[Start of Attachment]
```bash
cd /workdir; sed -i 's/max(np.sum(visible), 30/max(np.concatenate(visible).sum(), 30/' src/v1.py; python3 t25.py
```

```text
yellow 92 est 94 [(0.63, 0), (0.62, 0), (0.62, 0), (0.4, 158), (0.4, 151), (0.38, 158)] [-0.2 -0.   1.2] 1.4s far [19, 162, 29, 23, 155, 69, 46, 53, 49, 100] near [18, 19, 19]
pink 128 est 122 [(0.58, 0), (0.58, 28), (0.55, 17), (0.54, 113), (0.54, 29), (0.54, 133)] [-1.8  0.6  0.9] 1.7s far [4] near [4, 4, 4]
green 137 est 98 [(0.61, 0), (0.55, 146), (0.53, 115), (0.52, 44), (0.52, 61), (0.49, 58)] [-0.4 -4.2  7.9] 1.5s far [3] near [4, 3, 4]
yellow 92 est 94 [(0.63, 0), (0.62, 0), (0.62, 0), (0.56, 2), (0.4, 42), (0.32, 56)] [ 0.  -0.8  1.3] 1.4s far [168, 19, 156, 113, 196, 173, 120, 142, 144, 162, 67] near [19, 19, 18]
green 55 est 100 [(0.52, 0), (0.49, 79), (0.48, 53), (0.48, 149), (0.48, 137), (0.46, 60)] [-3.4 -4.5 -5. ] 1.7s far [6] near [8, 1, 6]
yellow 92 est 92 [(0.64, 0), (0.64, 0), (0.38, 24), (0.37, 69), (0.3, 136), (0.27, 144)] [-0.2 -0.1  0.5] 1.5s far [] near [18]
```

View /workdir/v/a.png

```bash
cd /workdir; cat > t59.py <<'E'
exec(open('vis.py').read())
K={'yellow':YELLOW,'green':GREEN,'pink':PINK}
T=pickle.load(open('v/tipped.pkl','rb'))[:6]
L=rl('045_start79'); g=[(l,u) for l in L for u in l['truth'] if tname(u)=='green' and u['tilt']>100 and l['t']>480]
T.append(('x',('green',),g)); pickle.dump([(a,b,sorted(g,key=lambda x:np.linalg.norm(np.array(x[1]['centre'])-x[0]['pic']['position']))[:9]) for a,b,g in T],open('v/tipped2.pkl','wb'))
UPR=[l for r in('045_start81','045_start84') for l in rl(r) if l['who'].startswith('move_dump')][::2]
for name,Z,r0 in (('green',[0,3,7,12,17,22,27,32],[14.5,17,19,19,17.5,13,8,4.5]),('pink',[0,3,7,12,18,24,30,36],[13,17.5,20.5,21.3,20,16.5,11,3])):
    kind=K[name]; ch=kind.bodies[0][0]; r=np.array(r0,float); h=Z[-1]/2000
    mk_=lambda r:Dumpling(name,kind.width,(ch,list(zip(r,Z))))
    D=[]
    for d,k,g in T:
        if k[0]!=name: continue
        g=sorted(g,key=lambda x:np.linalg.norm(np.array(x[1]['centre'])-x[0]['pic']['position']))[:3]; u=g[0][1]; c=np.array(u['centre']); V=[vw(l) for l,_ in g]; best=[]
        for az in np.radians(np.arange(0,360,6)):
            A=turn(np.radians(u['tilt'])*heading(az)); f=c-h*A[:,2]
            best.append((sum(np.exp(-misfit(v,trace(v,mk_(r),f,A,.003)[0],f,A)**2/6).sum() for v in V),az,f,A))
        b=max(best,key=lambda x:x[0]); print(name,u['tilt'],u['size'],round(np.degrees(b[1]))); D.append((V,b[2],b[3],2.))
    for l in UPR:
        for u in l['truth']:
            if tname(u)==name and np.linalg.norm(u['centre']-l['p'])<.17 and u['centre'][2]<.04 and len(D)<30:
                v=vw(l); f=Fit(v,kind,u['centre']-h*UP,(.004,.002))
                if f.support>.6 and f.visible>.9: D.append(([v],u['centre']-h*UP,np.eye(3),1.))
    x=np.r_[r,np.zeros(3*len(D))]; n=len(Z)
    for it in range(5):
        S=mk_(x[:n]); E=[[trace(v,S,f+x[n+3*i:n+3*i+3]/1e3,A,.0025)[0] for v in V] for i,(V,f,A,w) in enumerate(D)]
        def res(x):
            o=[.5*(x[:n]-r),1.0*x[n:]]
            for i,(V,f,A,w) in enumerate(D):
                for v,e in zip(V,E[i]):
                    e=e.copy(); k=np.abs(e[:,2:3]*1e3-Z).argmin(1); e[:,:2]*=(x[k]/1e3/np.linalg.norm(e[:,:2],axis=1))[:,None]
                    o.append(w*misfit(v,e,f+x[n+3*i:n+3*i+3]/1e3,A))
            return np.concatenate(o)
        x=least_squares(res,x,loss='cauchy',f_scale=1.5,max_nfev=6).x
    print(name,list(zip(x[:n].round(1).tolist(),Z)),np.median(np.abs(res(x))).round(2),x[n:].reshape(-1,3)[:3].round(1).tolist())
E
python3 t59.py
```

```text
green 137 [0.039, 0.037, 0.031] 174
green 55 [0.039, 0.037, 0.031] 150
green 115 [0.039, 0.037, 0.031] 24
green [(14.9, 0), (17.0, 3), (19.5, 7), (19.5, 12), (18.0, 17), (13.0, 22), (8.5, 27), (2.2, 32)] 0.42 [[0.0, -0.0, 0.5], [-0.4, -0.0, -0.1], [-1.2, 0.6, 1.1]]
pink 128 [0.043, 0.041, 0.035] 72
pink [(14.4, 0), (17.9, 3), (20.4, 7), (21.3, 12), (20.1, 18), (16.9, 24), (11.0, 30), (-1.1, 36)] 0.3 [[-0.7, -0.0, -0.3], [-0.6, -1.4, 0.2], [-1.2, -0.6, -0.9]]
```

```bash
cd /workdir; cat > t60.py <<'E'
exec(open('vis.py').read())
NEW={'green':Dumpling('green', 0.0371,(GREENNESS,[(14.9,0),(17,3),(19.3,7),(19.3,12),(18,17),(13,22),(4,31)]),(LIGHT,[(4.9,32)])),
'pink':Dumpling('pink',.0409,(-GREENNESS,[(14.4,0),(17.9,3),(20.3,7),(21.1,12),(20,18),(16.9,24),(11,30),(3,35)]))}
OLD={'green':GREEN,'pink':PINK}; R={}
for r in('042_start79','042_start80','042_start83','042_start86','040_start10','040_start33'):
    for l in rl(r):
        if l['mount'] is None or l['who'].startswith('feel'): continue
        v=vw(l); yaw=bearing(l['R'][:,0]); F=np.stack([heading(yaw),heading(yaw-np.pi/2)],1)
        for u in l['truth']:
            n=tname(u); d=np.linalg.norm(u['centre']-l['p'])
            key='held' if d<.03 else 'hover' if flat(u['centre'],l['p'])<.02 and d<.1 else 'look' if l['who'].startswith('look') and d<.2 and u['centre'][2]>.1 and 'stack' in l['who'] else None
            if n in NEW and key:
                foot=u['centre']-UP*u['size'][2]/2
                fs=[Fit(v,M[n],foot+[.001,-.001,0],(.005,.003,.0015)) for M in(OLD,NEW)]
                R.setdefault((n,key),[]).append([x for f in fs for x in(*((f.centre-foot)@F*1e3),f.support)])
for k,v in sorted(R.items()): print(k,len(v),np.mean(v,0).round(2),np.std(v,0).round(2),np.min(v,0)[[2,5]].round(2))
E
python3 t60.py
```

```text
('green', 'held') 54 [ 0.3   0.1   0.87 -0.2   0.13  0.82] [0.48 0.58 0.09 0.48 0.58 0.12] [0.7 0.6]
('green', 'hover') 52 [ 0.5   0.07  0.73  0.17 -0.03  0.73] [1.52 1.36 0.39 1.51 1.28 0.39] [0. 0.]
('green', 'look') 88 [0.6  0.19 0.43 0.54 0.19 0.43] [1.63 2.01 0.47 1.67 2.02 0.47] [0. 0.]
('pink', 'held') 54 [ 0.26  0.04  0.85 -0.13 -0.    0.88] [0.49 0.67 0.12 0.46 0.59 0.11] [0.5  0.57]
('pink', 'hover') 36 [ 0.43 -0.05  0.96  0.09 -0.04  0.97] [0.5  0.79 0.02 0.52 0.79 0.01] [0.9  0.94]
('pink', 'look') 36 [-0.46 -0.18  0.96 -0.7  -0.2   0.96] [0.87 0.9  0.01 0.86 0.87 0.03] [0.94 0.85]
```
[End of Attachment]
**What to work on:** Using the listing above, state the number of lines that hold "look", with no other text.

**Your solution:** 3